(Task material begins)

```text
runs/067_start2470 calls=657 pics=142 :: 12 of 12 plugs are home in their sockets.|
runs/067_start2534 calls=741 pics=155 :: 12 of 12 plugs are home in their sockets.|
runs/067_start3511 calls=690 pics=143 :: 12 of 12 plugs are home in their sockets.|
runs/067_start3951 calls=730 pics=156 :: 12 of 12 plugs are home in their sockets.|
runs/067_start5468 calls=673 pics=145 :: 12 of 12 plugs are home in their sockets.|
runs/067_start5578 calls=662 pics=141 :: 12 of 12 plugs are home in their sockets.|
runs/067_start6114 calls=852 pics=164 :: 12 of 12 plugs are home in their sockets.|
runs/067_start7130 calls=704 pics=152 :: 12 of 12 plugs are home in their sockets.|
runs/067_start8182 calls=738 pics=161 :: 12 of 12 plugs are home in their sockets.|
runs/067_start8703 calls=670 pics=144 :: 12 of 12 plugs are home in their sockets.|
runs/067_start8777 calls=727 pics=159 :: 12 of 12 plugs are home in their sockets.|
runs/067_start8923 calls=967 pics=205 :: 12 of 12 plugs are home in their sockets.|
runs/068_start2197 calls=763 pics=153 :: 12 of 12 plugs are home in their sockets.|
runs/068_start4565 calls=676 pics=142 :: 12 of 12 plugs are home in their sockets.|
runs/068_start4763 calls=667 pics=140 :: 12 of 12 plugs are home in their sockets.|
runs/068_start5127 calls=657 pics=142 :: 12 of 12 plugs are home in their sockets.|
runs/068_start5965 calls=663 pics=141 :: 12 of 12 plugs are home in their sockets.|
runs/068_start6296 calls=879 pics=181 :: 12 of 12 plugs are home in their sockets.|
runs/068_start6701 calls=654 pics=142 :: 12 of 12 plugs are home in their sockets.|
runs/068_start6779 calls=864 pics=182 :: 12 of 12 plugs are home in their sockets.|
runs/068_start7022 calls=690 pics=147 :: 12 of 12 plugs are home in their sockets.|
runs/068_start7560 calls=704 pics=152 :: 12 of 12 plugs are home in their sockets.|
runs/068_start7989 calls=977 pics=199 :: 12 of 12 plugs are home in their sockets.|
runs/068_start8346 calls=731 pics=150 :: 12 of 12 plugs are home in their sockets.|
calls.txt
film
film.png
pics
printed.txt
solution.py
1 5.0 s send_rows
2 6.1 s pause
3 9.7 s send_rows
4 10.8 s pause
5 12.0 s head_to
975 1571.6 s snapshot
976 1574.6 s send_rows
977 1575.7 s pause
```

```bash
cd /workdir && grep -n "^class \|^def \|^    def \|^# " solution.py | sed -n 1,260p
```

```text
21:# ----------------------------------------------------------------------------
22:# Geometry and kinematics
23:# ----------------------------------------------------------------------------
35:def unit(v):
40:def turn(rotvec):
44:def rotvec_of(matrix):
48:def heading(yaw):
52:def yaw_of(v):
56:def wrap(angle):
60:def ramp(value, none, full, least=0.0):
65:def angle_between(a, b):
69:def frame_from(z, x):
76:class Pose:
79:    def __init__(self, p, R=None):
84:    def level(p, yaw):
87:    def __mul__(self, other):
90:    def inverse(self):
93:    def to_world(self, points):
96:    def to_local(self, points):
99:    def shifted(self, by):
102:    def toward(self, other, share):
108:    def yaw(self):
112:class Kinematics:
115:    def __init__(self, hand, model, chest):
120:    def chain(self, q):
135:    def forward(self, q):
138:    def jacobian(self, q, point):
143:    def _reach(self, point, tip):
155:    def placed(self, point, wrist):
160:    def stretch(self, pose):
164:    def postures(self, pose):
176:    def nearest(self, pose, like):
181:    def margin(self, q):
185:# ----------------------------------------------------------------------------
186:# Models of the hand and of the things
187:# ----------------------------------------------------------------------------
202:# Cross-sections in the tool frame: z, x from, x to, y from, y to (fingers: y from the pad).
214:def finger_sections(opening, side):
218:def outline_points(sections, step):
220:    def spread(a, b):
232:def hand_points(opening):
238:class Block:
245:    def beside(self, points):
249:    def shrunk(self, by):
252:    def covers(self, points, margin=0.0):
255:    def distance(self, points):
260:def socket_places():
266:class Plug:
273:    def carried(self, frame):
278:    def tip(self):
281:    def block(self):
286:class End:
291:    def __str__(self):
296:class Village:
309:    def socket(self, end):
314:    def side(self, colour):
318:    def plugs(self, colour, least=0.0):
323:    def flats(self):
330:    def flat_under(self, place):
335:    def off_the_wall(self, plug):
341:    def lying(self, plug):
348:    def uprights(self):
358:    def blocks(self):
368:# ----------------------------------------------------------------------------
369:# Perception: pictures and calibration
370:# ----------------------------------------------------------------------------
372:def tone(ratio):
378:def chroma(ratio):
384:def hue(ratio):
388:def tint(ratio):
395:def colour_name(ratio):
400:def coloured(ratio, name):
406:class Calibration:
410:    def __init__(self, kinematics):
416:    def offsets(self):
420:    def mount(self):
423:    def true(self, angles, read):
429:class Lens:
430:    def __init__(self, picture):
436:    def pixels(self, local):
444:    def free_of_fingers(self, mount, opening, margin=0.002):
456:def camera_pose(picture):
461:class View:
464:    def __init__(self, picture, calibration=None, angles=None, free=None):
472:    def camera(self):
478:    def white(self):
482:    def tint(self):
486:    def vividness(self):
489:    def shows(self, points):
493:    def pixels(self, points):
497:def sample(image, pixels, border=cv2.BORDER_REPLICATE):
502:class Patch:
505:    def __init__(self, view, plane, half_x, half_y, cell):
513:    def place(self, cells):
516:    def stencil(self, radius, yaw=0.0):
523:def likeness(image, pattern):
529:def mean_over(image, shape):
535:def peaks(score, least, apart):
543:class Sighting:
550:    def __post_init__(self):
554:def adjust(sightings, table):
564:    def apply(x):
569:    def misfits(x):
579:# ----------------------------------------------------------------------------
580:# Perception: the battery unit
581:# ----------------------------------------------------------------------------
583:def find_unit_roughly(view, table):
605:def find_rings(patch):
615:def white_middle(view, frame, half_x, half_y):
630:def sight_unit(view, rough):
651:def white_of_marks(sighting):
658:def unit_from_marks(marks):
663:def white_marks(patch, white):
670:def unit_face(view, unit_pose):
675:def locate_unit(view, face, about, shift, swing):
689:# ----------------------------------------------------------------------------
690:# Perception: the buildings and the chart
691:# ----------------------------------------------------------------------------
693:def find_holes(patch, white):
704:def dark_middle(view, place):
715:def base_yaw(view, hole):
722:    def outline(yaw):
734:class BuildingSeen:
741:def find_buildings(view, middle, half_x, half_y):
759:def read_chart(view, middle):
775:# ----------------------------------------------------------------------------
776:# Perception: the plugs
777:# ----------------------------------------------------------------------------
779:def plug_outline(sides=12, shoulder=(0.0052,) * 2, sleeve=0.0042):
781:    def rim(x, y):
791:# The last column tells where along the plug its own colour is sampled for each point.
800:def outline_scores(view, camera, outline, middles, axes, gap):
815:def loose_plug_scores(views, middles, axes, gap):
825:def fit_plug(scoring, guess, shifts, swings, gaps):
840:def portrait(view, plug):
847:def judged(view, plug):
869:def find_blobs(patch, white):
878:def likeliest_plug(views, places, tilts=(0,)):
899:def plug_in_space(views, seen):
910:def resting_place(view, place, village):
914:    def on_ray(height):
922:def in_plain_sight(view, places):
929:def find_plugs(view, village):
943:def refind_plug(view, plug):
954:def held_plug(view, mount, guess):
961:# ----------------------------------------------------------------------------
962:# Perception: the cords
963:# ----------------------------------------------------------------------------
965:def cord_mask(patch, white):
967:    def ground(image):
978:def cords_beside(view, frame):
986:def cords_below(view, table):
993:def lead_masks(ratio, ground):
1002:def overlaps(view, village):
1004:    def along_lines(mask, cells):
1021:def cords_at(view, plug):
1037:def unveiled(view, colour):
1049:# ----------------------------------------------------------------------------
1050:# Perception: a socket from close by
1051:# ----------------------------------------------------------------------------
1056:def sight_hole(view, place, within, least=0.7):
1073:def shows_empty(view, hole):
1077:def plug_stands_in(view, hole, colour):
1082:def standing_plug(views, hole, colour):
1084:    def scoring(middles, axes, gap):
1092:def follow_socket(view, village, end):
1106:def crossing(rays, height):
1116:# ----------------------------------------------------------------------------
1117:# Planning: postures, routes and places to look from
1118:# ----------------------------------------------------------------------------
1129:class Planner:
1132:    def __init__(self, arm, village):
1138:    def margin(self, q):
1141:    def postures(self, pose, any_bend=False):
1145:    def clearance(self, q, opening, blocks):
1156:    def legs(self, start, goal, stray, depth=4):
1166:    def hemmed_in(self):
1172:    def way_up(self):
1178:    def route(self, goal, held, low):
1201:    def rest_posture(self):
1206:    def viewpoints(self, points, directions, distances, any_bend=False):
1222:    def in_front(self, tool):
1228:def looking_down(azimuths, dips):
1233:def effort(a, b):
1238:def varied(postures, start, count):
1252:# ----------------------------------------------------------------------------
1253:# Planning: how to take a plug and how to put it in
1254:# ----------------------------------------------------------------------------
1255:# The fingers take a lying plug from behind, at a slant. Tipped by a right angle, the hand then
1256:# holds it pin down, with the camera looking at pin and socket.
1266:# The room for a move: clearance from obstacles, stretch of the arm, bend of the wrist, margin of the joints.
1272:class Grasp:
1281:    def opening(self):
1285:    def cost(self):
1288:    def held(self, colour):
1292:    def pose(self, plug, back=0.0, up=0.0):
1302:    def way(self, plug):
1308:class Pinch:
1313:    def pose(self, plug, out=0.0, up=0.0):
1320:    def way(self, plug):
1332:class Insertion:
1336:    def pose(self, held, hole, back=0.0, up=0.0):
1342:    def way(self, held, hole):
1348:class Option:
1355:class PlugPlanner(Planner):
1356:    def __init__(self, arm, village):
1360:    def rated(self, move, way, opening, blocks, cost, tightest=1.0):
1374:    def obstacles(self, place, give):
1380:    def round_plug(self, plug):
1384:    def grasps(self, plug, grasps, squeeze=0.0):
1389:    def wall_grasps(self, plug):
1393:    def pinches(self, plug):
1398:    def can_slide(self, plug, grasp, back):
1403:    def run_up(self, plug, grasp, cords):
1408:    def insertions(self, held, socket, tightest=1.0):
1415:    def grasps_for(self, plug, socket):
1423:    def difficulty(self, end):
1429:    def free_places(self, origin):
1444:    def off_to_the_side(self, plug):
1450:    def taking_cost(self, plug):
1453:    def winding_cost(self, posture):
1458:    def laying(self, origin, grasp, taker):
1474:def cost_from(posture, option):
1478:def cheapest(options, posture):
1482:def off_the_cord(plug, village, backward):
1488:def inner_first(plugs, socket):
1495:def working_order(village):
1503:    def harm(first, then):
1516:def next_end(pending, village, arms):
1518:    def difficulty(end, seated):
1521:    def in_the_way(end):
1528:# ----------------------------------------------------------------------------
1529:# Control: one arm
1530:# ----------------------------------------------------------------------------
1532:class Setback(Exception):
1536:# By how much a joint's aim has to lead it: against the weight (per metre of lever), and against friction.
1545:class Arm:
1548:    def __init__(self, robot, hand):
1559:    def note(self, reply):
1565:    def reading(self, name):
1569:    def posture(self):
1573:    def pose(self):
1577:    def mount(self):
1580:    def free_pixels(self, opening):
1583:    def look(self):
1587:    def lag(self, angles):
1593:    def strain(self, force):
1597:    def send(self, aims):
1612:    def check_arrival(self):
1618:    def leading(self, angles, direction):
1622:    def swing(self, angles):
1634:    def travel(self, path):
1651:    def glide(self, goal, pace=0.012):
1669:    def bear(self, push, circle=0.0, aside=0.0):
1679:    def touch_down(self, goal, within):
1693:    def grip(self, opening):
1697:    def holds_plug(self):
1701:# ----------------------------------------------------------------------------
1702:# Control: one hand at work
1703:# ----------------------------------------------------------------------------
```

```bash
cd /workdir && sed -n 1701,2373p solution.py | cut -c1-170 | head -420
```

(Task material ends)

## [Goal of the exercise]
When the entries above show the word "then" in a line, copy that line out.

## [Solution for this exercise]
1255:# The fingers take a lying plug from behind, at a slant. Tipped by a right angle, the hand then
1503:    def harm(first, then):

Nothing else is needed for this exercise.